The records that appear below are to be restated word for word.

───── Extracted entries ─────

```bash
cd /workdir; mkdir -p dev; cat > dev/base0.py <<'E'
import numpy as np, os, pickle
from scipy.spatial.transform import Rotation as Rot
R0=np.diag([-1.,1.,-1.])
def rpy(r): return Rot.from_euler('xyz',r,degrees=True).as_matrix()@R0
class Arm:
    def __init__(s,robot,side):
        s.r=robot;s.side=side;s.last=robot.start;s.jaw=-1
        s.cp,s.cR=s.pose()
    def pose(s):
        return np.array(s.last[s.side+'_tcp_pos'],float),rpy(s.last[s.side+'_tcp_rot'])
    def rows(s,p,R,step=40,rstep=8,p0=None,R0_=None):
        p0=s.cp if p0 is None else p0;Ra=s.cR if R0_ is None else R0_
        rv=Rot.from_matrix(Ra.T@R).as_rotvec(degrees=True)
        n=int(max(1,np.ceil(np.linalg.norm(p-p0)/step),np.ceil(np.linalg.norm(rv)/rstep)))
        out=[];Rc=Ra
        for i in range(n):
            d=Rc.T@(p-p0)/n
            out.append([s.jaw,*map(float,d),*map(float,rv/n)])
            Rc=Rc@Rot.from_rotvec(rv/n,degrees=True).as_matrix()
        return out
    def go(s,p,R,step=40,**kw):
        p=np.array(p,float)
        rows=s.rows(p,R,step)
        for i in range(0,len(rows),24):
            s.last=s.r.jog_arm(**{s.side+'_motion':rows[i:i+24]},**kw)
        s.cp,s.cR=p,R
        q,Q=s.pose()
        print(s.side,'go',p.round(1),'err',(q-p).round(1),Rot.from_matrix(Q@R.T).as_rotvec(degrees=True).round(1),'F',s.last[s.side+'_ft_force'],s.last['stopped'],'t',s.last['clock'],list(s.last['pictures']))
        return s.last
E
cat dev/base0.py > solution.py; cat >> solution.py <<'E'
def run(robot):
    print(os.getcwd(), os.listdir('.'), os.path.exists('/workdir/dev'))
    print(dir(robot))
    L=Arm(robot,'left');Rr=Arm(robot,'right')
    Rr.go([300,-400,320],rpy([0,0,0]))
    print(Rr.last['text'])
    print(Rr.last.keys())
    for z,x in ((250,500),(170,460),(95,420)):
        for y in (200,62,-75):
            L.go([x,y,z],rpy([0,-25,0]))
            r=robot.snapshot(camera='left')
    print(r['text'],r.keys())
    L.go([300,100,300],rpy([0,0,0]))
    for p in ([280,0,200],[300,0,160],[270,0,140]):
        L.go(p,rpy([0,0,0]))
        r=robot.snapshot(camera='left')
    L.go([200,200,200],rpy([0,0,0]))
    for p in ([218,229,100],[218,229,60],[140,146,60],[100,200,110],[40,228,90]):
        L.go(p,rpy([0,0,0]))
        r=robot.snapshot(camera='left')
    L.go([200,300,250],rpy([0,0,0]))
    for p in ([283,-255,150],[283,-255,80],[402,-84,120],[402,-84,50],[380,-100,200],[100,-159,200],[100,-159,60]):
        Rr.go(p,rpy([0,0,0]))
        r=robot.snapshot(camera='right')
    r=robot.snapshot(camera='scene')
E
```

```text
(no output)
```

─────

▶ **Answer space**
```bash
cd /workdir; mkdir -p dev; cat > dev/base0.py <<'E'
import numpy as np, os, pickle
from scipy.spatial.transform import Rotation as Rot
R0=np.diag([-1.,1.,-1.])
def rpy(r): return Rot.from_euler('xyz',r,degrees=True).as_matrix()@R0
class Arm:
    def __init__(s,robot,side):
        s.r=robot;s.side=side;s.last=robot.start;s.jaw=-1
        s.cp,s.cR=s.pose()
    def pose(s):
        return np.array(s.last[s.side+'_tcp_pos'],float),rpy(s.last[s.side+'_tcp_rot'])
    def rows(s,p,R,step=40,rstep=8,p0=None,R0_=None):
        p0=s.cp if p0 is None else p0;Ra=s.cR if R0_ is None else R0_
        rv=Rot.from_matrix(Ra.T@R).as_rotvec(degrees=True)
        n=int(max(1,np.ceil(np.linalg.norm(p-p0)/step),np.ceil(np.linalg.norm(rv)/rstep)))
        out=[];Rc=Ra
        for i in range(n):
            d=Rc.T@(p-p0)/n
            out.append([s.jaw,*map(float,d),*map(float,rv/n)])
            Rc=Rc@Rot.from_rotvec(rv/n,degrees=True).as_matrix()
        return out
    def go(s,p,R,step=40,**kw):
        p=np.array(p,float)
        rows=s.rows(p,R,step)
        for i in range(0,len(rows),24):
            s.last=s.r.jog_arm(**{s.side+'_motion':rows[i:i+24]},**kw)
        s.cp,s.cR=p,R
        q,Q=s.pose()
        print(s.side,'go',p.round(1),'err',(q-p).round(1),Rot.from_matrix(Q@R.T).as_rotvec(degrees=True).round(1),'F',s.last[s.side+'_ft_force'],s.last['stopped'],'t',s.last['clock'],list(s.last['pictures']))
        return s.last
E
cat dev/base0.py > solution.py; cat >> solution.py <<'E'
def run(robot):
    print(os.getcwd(), os.listdir('.'), os.path.exists('/workdir/dev'))
    print(dir(robot))
    L=Arm(robot,'left');Rr=Arm(robot,'right')
    Rr.go([300,-400,320],rpy([0,0,0]))
    print(Rr.last['text'])
    print(Rr.last.keys())
    for z,x in ((250,500),(170,460),(95,420)):
        for y in (200,62,-75):
            L.go([x,y,z],rpy([0,-25,0]))
            r=robot.snapshot(camera='left')
    print(r['text'],r.keys())
    L.go([300,100,300],rpy([0,0,0]))
    for p in ([280,0,200],[300,0,160],[270,0,140]):
        L.go(p,rpy([0,0,0]))
        r=robot.snapshot(camera='left')
    L.go([200,200,200],rpy([0,0,0]))
    for p in ([218,229,100],[218,229,60],[140,146,60],[100,200,110],[40,228,90]):
        L.go(p,rpy([0,0,0]))
        r=robot.snapshot(camera='left')
    L.go([200,300,250],rpy([0,0,0]))
    for p in ([283,-255,150],[283,-255,80],[402,-84,120],[402,-84,50],[380,-100,200],[100,-159,200],[100,-159,60]):
        Rr.go(p,rpy([0,0,0]))
        r=robot.snapshot(camera='right')
    r=robot.snapshot(camera='scene')
E
```

```text
(no output)
```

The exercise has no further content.